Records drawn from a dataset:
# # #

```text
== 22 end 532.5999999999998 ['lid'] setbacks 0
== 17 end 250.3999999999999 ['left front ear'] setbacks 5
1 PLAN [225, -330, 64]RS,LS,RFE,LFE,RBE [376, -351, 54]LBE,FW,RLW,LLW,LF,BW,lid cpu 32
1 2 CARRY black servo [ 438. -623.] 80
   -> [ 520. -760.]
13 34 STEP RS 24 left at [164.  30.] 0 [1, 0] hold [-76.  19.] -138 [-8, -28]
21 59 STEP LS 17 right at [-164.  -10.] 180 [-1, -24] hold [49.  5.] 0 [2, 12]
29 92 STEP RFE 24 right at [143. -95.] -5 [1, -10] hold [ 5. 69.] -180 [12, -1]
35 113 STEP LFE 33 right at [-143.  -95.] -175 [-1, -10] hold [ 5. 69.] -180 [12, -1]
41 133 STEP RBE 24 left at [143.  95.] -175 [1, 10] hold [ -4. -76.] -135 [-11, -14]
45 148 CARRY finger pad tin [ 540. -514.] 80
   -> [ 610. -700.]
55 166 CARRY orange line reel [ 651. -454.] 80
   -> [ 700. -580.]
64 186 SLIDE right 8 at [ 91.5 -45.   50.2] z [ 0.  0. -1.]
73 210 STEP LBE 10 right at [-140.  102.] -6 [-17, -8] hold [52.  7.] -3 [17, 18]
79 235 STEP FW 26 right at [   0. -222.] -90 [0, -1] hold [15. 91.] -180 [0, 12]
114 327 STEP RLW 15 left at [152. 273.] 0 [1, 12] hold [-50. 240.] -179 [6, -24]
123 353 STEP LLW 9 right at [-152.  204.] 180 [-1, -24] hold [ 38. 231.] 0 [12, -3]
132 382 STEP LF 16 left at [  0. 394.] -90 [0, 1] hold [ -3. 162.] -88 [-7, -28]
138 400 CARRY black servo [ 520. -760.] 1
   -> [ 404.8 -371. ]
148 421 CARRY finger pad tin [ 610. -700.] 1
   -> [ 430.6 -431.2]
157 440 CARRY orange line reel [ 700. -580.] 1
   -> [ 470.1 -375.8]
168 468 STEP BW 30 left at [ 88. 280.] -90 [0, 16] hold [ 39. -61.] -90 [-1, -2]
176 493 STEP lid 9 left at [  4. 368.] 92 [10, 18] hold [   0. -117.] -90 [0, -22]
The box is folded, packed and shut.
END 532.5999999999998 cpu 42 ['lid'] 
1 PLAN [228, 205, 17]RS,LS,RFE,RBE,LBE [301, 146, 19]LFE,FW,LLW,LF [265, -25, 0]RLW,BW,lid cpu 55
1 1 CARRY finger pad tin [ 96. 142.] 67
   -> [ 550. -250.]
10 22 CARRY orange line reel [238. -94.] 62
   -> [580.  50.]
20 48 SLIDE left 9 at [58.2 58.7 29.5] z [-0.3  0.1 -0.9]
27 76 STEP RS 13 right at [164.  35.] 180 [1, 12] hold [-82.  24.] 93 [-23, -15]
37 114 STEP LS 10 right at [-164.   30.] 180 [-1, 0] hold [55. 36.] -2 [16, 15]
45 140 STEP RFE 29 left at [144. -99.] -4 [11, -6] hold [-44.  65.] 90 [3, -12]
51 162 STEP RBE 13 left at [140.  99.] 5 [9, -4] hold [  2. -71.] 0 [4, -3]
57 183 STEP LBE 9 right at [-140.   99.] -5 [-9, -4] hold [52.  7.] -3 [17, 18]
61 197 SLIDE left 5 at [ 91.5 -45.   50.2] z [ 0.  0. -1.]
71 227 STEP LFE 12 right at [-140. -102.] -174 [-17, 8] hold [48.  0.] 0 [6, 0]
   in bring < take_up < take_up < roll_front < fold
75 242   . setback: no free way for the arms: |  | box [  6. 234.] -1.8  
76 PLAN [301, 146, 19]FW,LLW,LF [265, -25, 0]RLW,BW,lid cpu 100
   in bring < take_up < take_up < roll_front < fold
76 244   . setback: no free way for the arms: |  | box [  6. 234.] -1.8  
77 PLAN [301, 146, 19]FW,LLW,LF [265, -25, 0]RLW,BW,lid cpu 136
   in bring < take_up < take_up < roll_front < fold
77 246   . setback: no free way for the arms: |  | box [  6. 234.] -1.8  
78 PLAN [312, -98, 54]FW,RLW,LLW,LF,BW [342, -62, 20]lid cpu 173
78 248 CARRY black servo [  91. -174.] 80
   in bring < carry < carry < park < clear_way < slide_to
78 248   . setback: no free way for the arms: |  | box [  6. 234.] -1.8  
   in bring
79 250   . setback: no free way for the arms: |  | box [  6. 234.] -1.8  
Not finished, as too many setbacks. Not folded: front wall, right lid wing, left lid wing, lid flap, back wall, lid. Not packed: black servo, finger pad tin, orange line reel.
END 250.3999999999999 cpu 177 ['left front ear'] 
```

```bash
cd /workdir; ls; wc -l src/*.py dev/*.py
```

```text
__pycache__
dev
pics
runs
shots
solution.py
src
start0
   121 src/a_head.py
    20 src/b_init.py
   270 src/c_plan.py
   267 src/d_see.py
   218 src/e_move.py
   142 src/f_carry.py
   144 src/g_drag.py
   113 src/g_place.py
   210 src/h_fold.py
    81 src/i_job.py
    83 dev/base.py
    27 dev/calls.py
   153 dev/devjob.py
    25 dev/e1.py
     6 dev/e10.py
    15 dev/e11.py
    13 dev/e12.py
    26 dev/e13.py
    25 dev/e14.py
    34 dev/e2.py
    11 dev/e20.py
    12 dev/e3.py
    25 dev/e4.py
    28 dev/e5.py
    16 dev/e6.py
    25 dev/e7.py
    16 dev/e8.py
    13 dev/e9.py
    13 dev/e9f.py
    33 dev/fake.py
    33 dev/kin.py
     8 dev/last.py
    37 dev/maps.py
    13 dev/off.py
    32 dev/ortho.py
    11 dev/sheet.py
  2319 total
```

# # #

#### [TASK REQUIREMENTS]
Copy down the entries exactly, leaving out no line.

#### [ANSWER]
```text
== 22 end 532.5999999999998 ['lid'] setbacks 0
== 17 end 250.3999999999999 ['left front ear'] setbacks 5
1 PLAN [225, -330, 64]RS,LS,RFE,LFE,RBE [376, -351, 54]LBE,FW,RLW,LLW,LF,BW,lid cpu 32
1 2 CARRY black servo [ 438. -623.] 80
   -> [ 520. -760.]
13 34 STEP RS 24 left at [164.  30.] 0 [1, 0] hold [-76.  19.] -138 [-8, -28]
21 59 STEP LS 17 right at [-164.  -10.] 180 [-1, -24] hold [49.  5.] 0 [2, 12]
29 92 STEP RFE 24 right at [143. -95.] -5 [1, -10] hold [ 5. 69.] -180 [12, -1]
35 113 STEP LFE 33 right at [-143.  -95.] -175 [-1, -10] hold [ 5. 69.] -180 [12, -1]
41 133 STEP RBE 24 left at [143.  95.] -175 [1, 10] hold [ -4. -76.] -135 [-11, -14]
45 148 CARRY finger pad tin [ 540. -514.] 80
   -> [ 610. -700.]
55 166 CARRY orange line reel [ 651. -454.] 80
   -> [ 700. -580.]
64 186 SLIDE right 8 at [ 91.5 -45.   50.2] z [ 0.  0. -1.]
73 210 STEP LBE 10 right at [-140.  102.] -6 [-17, -8] hold [52.  7.] -3 [17, 18]
79 235 STEP FW 26 right at [   0. -222.] -90 [0, -1] hold [15. 91.] -180 [0, 12]
114 327 STEP RLW 15 left at [152. 273.] 0 [1, 12] hold [-50. 240.] -179 [6, -24]
123 353 STEP LLW 9 right at [-152.  204.] 180 [-1, -24] hold [ 38. 231.] 0 [12, -3]
132 382 STEP LF 16 left at [  0. 394.] -90 [0, 1] hold [ -3. 162.] -88 [-7, -28]
138 400 CARRY black servo [ 520. -760.] 1
   -> [ 404.8 -371. ]
148 421 CARRY finger pad tin [ 610. -700.] 1
   -> [ 430.6 -431.2]
157 440 CARRY orange line reel [ 700. -580.] 1
   -> [ 470.1 -375.8]
168 468 STEP BW 30 left at [ 88. 280.] -90 [0, 16] hold [ 39. -61.] -90 [-1, -2]
176 493 STEP lid 9 left at [  4. 368.] 92 [10, 18] hold [   0. -117.] -90 [0, -22]
The box is folded, packed and shut.
END 532.5999999999998 cpu 42 ['lid'] 
1 PLAN [228, 205, 17]RS,LS,RFE,RBE,LBE [301, 146, 19]LFE,FW,LLW,LF [265, -25, 0]RLW,BW,lid cpu 55
1 1 CARRY finger pad tin [ 96. 142.] 67
   -> [ 550. -250.]
10 22 CARRY orange line reel [238. -94.] 62
   -> [580.  50.]
20 48 SLIDE left 9 at [58.2 58.7 29.5] z [-0.3  0.1 -0.9]
27 76 STEP RS 13 right at [164.  35.] 180 [1, 12] hold [-82.  24.] 93 [-23, -15]
37 114 STEP LS 10 right at [-164.   30.] 180 [-1, 0] hold [55. 36.] -2 [16, 15]
45 140 STEP RFE 29 left at [144. -99.] -4 [11, -6] hold [-44.  65.] 90 [3, -12]
51 162 STEP RBE 13 left at [140.  99.] 5 [9, -4] hold [  2. -71.] 0 [4, -3]
57 183 STEP LBE 9 right at [-140.   99.] -5 [-9, -4] hold [52.  7.] -3 [17, 18]
61 197 SLIDE left 5 at [ 91.5 -45.   50.2] z [ 0.  0. -1.]
71 227 STEP LFE 12 right at [-140. -102.] -174 [-17, 8] hold [48.  0.] 0 [6, 0]
   in bring < take_up < take_up < roll_front < fold
75 242   . setback: no free way for the arms: |  | box [  6. 234.] -1.8  
76 PLAN [301, 146, 19]FW,LLW,LF [265, -25, 0]RLW,BW,lid cpu 100
   in bring < take_up < take_up < roll_front < fold
76 244   . setback: no free way for the arms: |  | box [  6. 234.] -1.8  
77 PLAN [301, 146, 19]FW,LLW,LF [265, -25, 0]RLW,BW,lid cpu 136
   in bring < take_up < take_up < roll_front < fold
77 246   . setback: no free way for the arms: |  | box [  6. 234.] -1.8  
78 PLAN [312, -98, 54]FW,RLW,LLW,LF,BW [342, -62, 20]lid cpu 173
78 248 CARRY black servo [  91. -174.] 80
   in bring < carry < carry < park < clear_way < slide_to
78 248   . setback: no free way for the arms: |  | box [  6. 234.] -1.8  
   in bring
79 250   . setback: no free way for the arms: |  | box [  6. 234.] -1.8  
Not finished, as too many setbacks. Not folded: front wall, right lid wing, left lid wing, lid flap, back wall, lid. Not packed: black servo, finger pad tin, orange line reel.
END 250.3999999999999 cpu 177 ['left front ear'] 
```

```bash
cd /workdir; ls; wc -l src/*.py dev/*.py
```

```text
__pycache__
dev
pics
runs
shots
solution.py
src
start0
   121 src/a_head.py
    20 src/b_init.py
   270 src/c_plan.py
   267 src/d_see.py
   218 src/e_move.py
   142 src/f_carry.py
   144 src/g_drag.py
   113 src/g_place.py
   210 src/h_fold.py
    81 src/i_job.py
    83 dev/base.py
    27 dev/calls.py
   153 dev/devjob.py
    25 dev/e1.py
     6 dev/e10.py
    15 dev/e11.py
    13 dev/e12.py
    26 dev/e13.py
    25 dev/e14.py
    34 dev/e2.py
    11 dev/e20.py
    12 dev/e3.py
    25 dev/e4.py
    28 dev/e5.py
    16 dev/e6.py
    25 dev/e7.py
    16 dev/e8.py
    13 dev/e9.py
    13 dev/e9f.py
    33 dev/fake.py
    33 dev/kin.py
     8 dev/last.py
    37 dev/maps.py
    13 dev/off.py
    32 dev/ortho.py
    11 dev/sheet.py
  2319 total
```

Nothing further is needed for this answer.